Я высунул голову из палатки – и протер глаза: передо мной, с вещмешком в одной руке и чемоданом в другой, стоял брат. Этого уже было слишком много для одного человека, и от криков, с которыми я бросился в широко распахнутые братские объятия, могли, наверное, поднять по тревоге полк.
Брат ехал домой – медицинская комиссия его демобилизовала. Слава богу, война закончилась, и солдат с наспех залеченными ранами незачем было держать под ружьем. По дороге он повидался с отцом, благо волею судьбы они оказались в одной армии, и отец велел передать, что тоже собирается ко мне нагрянуть.
Я во все глаза смотрел на брата, радуясь происшедшей в нем перемене. Два года назад, когда я провожал его на фронт, брат был щуплым подростком с почерневшим от бессонницы типичным лицом солдата, которого изводит нарядами вне очереди старшина. Теперь же он был уверенным в себе здоровым малым с широкими плечами, привыкшими к тяжести полевой рации и карабина; он много раз участвовал в боях, брал Минск, Кенигсберг и Берлин, заработал пулю в бедро и орден, ленточка которого уже успела обтрепаться.

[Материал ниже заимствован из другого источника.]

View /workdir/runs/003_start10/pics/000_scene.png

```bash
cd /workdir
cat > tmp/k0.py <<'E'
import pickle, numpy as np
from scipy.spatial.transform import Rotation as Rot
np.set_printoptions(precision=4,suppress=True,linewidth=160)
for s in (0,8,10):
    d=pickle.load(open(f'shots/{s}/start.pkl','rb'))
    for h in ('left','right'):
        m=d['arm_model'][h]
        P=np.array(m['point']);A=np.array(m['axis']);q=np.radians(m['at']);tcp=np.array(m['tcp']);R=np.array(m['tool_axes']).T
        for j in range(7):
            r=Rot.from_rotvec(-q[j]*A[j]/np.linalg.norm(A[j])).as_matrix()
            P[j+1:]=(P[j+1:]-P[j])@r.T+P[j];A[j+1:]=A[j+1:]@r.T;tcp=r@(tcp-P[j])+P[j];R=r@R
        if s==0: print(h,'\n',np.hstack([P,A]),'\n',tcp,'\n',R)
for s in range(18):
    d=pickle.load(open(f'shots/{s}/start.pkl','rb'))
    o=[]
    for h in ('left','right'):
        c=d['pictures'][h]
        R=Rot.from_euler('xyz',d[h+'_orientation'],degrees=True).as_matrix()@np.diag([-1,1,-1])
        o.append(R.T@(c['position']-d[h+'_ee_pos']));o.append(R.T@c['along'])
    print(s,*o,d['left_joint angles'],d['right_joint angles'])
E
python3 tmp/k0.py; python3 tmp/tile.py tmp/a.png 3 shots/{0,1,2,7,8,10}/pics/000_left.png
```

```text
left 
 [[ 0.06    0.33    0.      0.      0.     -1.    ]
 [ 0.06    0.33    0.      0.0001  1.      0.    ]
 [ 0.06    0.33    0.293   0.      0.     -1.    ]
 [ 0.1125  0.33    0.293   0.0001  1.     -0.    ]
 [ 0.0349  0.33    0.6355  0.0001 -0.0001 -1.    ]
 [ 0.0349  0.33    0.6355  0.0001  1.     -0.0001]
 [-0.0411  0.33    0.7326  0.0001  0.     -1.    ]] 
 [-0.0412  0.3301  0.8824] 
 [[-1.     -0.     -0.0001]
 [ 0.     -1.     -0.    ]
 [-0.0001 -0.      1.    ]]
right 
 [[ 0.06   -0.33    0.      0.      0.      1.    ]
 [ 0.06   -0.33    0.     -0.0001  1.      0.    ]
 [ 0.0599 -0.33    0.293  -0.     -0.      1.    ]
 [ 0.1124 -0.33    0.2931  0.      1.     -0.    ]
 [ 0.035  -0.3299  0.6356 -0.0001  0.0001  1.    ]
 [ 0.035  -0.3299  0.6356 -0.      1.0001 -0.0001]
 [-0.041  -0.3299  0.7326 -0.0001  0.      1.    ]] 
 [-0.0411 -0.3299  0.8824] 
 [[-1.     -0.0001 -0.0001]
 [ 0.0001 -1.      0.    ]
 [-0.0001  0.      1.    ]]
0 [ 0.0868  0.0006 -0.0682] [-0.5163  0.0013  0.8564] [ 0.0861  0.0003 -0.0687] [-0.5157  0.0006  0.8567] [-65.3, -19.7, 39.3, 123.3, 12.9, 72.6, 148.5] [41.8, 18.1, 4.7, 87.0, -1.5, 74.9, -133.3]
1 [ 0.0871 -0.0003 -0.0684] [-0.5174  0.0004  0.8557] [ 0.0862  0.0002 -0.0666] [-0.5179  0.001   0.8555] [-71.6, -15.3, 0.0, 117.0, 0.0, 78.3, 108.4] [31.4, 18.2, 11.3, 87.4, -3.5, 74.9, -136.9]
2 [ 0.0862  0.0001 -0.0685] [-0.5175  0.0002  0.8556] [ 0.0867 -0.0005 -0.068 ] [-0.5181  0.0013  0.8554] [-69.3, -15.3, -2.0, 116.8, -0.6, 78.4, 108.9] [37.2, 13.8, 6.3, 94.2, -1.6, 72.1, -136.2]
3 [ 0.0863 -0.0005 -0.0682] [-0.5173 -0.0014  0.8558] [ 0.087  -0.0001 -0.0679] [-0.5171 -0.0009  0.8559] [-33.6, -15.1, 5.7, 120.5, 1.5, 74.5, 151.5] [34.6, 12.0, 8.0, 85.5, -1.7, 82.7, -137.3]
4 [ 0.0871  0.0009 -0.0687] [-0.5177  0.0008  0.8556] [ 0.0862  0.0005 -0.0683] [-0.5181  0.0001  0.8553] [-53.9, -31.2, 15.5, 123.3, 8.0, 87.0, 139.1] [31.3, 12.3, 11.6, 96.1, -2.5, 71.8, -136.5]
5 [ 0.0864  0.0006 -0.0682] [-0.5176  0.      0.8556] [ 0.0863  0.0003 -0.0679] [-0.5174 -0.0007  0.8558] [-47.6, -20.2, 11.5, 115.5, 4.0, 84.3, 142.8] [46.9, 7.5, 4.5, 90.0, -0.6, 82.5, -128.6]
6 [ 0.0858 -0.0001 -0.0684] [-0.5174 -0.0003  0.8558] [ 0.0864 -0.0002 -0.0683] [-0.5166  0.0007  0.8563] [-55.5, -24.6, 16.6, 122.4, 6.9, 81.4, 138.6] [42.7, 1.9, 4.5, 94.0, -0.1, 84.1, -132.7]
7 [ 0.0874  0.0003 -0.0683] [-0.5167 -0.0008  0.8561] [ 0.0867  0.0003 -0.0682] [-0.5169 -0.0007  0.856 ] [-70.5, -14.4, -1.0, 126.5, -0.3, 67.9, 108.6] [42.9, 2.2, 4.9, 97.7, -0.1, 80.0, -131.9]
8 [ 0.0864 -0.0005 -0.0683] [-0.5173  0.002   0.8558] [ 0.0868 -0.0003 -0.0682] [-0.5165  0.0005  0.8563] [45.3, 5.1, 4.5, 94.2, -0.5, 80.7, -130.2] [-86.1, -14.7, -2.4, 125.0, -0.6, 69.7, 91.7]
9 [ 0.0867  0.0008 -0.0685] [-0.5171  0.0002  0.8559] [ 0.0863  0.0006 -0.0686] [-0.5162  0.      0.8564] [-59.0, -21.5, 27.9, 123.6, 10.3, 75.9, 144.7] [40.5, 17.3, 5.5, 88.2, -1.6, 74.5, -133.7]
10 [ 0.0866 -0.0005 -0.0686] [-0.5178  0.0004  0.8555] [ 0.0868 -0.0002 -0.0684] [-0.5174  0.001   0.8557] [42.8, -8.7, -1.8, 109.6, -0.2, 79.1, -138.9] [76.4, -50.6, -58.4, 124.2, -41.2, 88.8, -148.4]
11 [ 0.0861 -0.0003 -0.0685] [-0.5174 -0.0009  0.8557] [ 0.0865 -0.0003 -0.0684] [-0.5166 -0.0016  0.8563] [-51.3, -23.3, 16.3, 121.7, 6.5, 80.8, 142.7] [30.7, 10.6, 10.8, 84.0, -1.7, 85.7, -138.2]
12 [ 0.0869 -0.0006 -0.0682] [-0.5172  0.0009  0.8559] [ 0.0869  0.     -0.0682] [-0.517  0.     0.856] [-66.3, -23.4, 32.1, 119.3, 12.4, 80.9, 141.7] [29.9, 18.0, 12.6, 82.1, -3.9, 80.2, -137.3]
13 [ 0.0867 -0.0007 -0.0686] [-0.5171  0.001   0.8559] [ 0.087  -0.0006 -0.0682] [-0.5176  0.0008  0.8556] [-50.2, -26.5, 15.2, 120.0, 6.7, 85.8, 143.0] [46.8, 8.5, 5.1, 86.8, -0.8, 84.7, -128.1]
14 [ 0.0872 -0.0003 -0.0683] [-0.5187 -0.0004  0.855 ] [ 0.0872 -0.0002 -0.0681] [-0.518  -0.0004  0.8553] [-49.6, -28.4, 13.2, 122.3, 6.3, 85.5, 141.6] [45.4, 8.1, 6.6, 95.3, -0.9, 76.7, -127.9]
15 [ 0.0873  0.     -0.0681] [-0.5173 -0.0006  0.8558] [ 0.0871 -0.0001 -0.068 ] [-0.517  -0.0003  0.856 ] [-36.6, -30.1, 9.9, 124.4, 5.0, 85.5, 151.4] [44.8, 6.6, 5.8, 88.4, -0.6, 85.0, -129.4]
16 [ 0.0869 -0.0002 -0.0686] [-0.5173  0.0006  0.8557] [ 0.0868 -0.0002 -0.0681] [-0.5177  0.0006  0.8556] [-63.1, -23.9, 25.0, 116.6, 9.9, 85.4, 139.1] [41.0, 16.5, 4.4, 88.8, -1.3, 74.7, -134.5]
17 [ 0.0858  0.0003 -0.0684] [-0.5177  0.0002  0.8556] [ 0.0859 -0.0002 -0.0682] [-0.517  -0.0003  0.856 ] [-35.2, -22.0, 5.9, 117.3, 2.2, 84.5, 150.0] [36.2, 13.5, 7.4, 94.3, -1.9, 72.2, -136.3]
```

До самого отбоя мы сидели, говорили и никак не могли наговориться. Мы долго ахали, когда установили, что восемнадцатого апреля нас разделяли несколько десятков метров: в тот день полк брата пошел через деревню у Шпрее, где погиб Митя Коробов. Если бы я не спал, как сурок, а смотрел на проходящую колонну, мы могли бы встретиться еще четыре месяца назад!
За ночь брату нужно было добраться до Минска, где знакомый военный комендант обещал посадить его на московский поезд, и мы расстались – как оказалось, ненадолго.